After we know that our code is working, we should add some performance tests to be able to measure the impact of changes and to compare it with Apple’s solution. This requires us to create a bunch of dummy notifications and I think it’s the best to write a script to generate the code for it since Swift doesn’t allow having an array of protocol implementations where the protocol has associated types and we need to repeat the same task (observing or posting) for all of them.

Since I went with a similar approach to the swift-corelibs-foundation implementation first (which is a reimplementation of Apple’s Foundation for non-Apple platforms), I didn’t expect it to be too good and as expected, it had horrible performance.

After switching the implementation to one that uses multiple steps of dictionaries (If you want to have your keys based on memory address, you either use NSMapTable if you want to directly access your storage from Objective-C too, or you use ObjectIdentifier as key for your dictionary, which just bitcasts your pointer to Builtin.RawPointer and uses that value for hashing and equality checking and it also works for types), my version finally became comparable in speed to Apple’s.

“Wall clock” time relative to Apple’s NotificationCenter. Number of operations is chosen separately in each test case, so the reference test executes between 0,1s and 1s. Tests were ran on a baseline 2018 15" MacBook Pro.

As ObjectIdentifier doesn’t keep a reference to the object, I also needed to have a weak reference to the observed object to check if it’s the same one that we observed, or a different object got its memory address after it deallocated. At first, I was using compactMap to filter these out but since that means creating a whole new array for the observations to call every time a notification was posted, it was also a considerable slowdown, so I decided to switch to just returning Dictionary.Values instead and filter out the unneeded observations just before calling the block for them, which pushed my framework to be faster than Apple’s NotificationCenter even with optimizations turned off.

Since Apple’s frameworks already use a lot of notifications that might be used in a project, I also wanted to provide a way to have a wrapper for them that takes care of the unboxing (and boxing if you want to post) of those notifications. As the compiler needs to know the exact type when calling a generic function, we can just use the same method signature for the new observe and post methods but with our new BridgedNotification protocol and it is guaranteed that they won’t use the TypedNotificationCenter way of observing/posting.

As you can see, these notifications will use NotificationCenter.default instead of our own and just provide a wrapper for observing, posting and invalidating when our observation deallocates.
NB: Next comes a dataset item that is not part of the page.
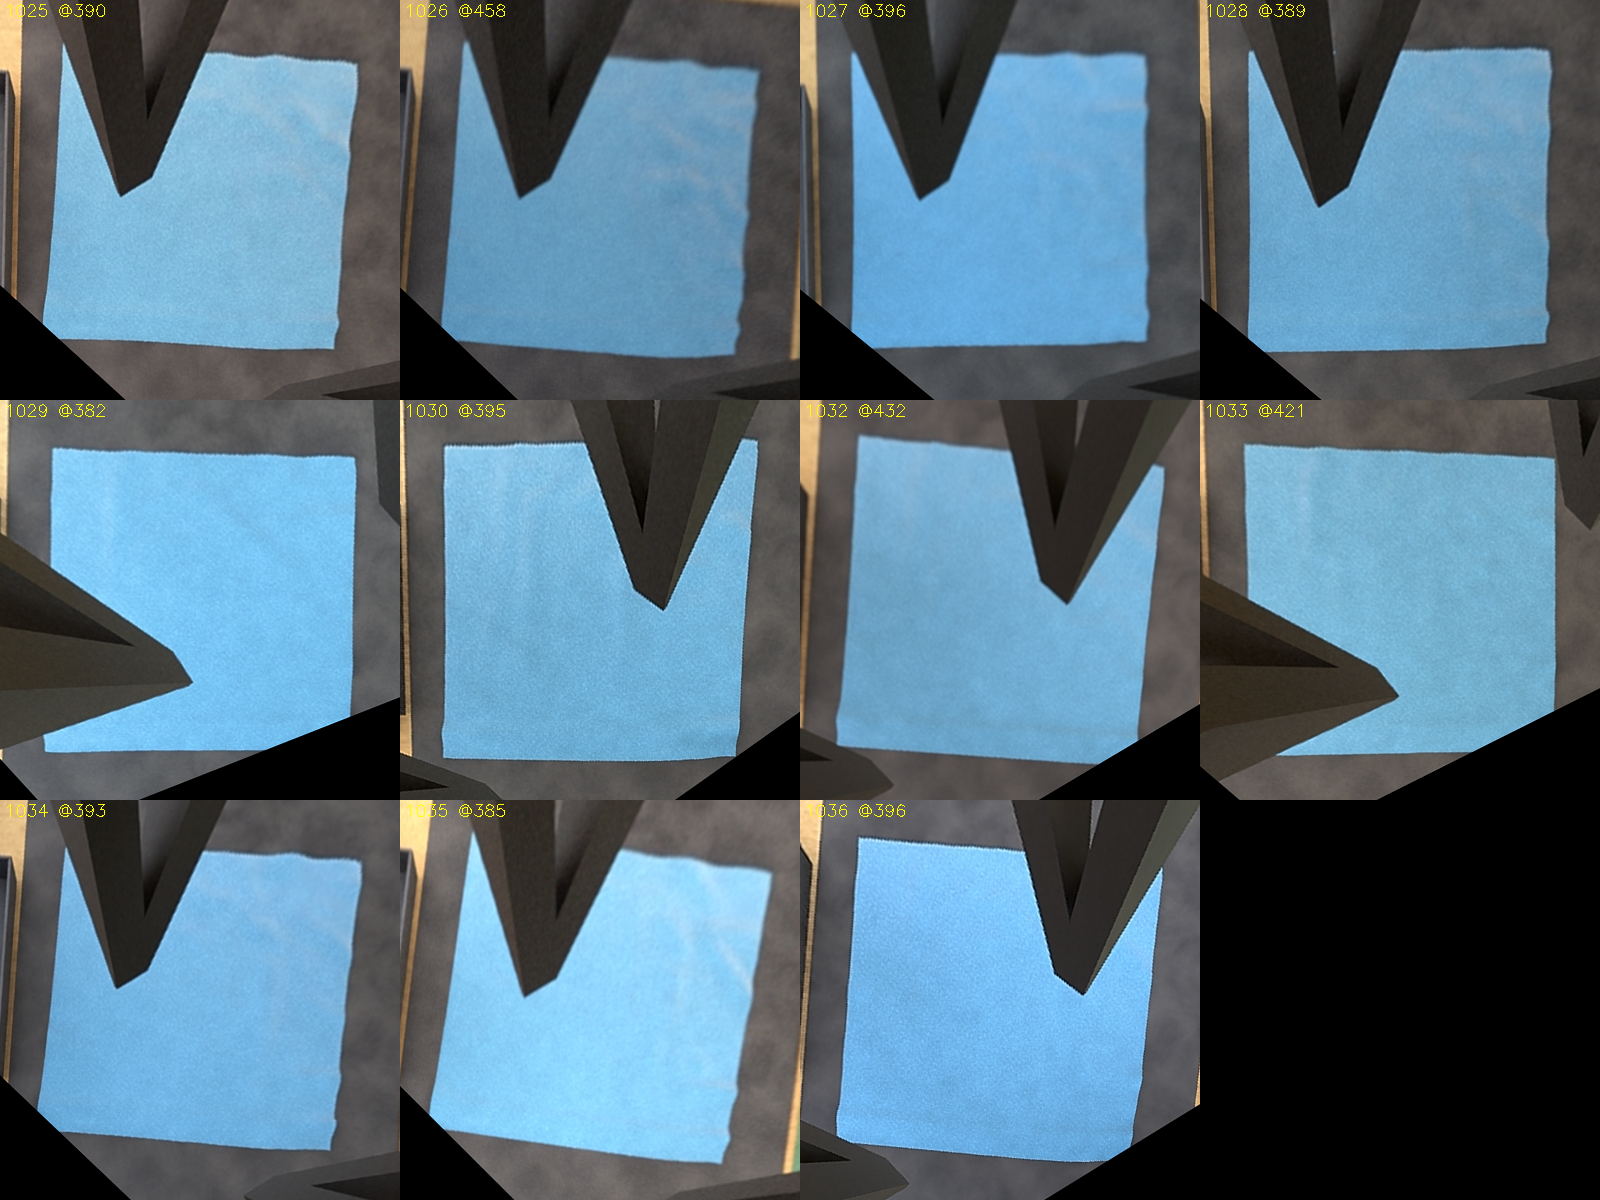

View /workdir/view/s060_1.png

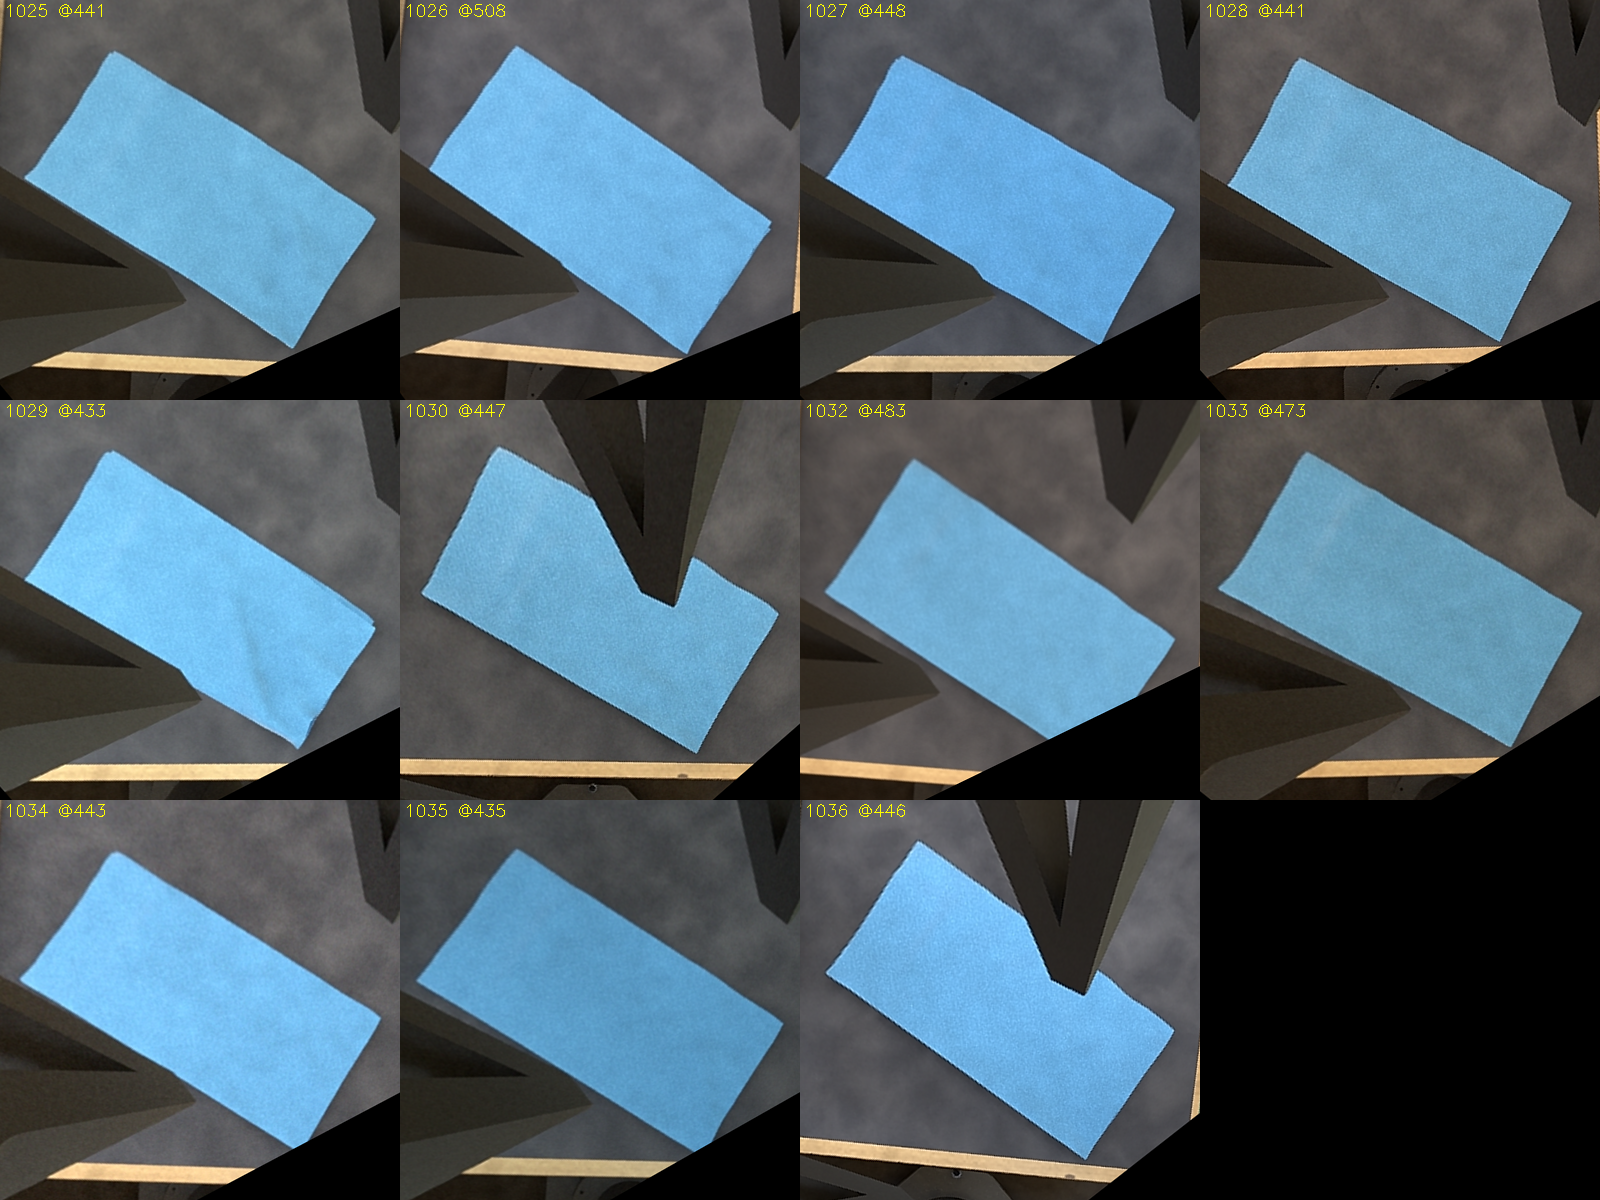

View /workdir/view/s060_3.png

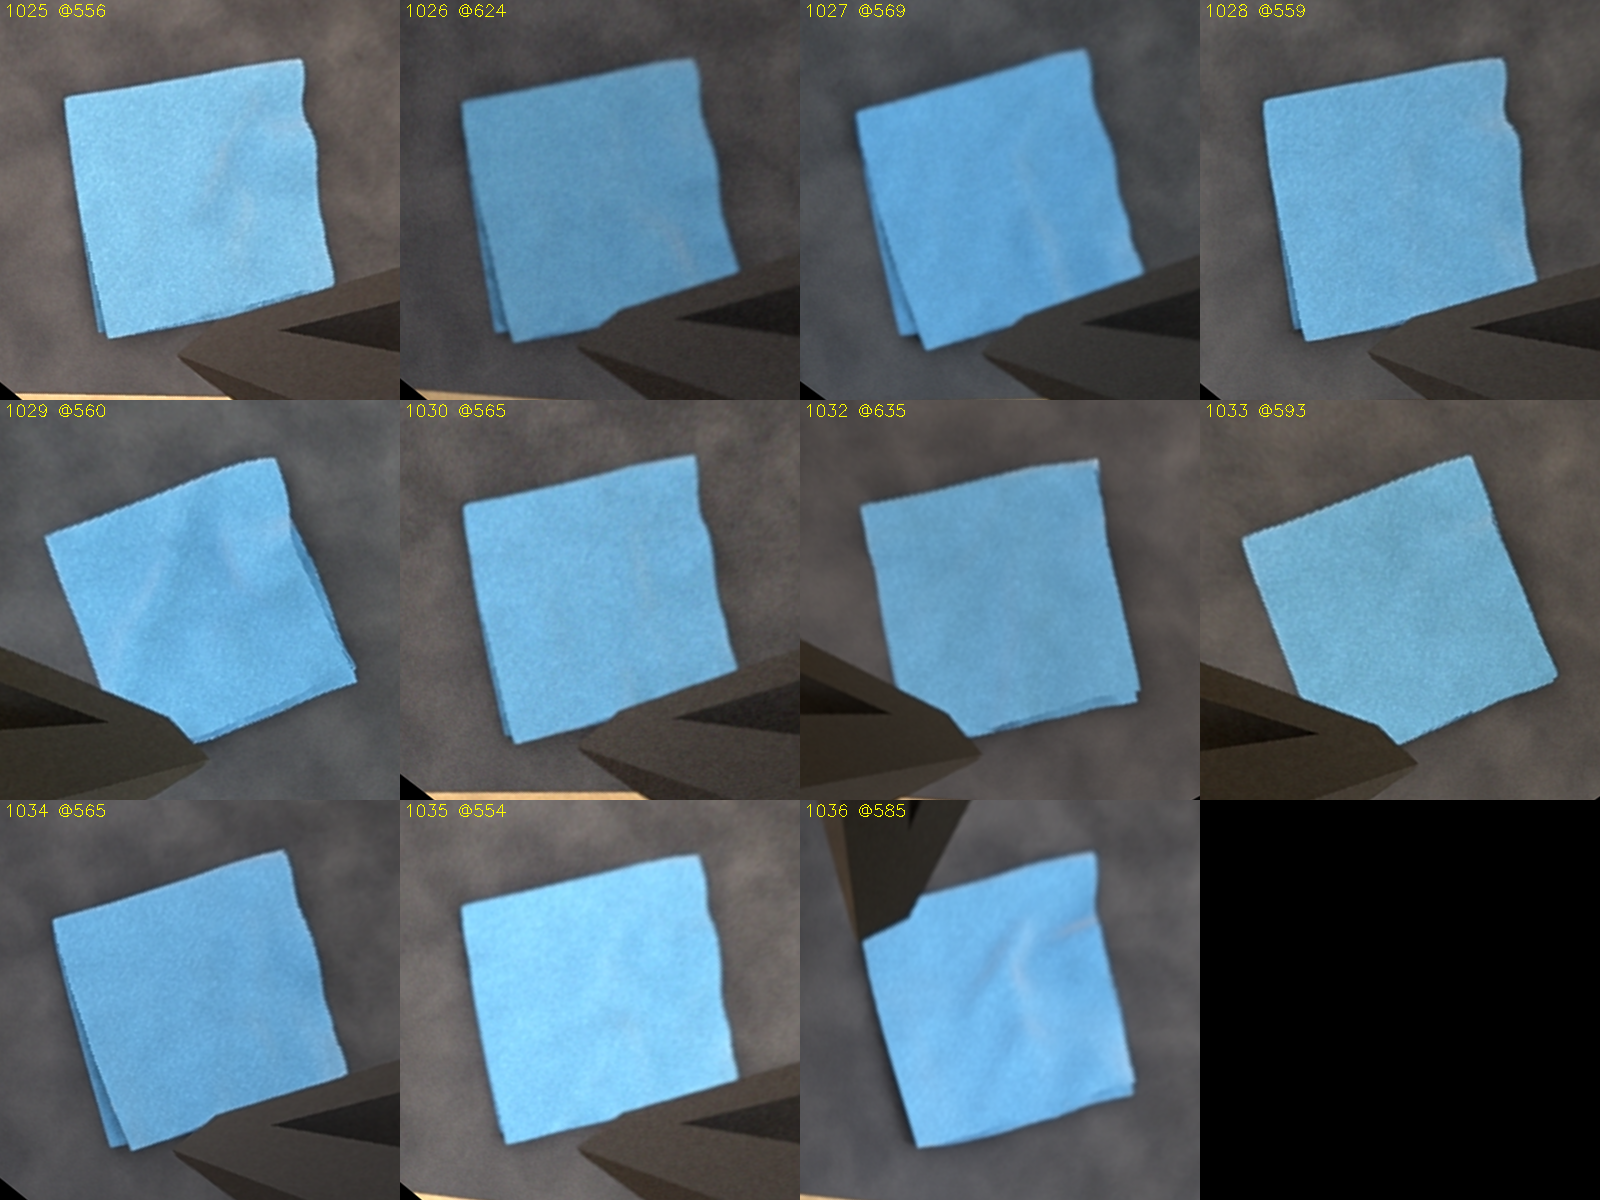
As translating all the notifications along with writing tests for them would require a lot of work that might never be used and might also require decisions for values that have a minimum version higher than ours, I decided to just translate 1 set of them for v1.0.0.

My plans for v2

Currently, my only goal for v2 is to have a more intuitive API. For example if you have a UIButton.PressedNotification, you might want to write button.onPressed { … } and UIButton.onPressed { … } instead of TypedNotificationCenter.default.observe(UIButton.PressedNotification.self, object: button) { … }

The most obvious answer for this would be generating the code in the pre-build phase but that requires initiating a build before being able to use code completion, so if I can find a way to solve it with some generic/extension magic, that would be the best.

Final thoughts

In my opinion, writing a framework like this is really fun. It’s also a great practice for writing high performant thread safe code. Even though in most real-world use cases there is no difference in your code executing in 0.01 or 0.1 seconds, you still don’t want it to take 30 seconds.

As for the people, who are curious when they should have multiple notification centers, here is a quote from Apple’s docs:

Each running app has a default notification center, and you can create new notification centers to organize communications in particular contexts.

Those contexts are usually frameworks that have a noticeable amount of internal communication.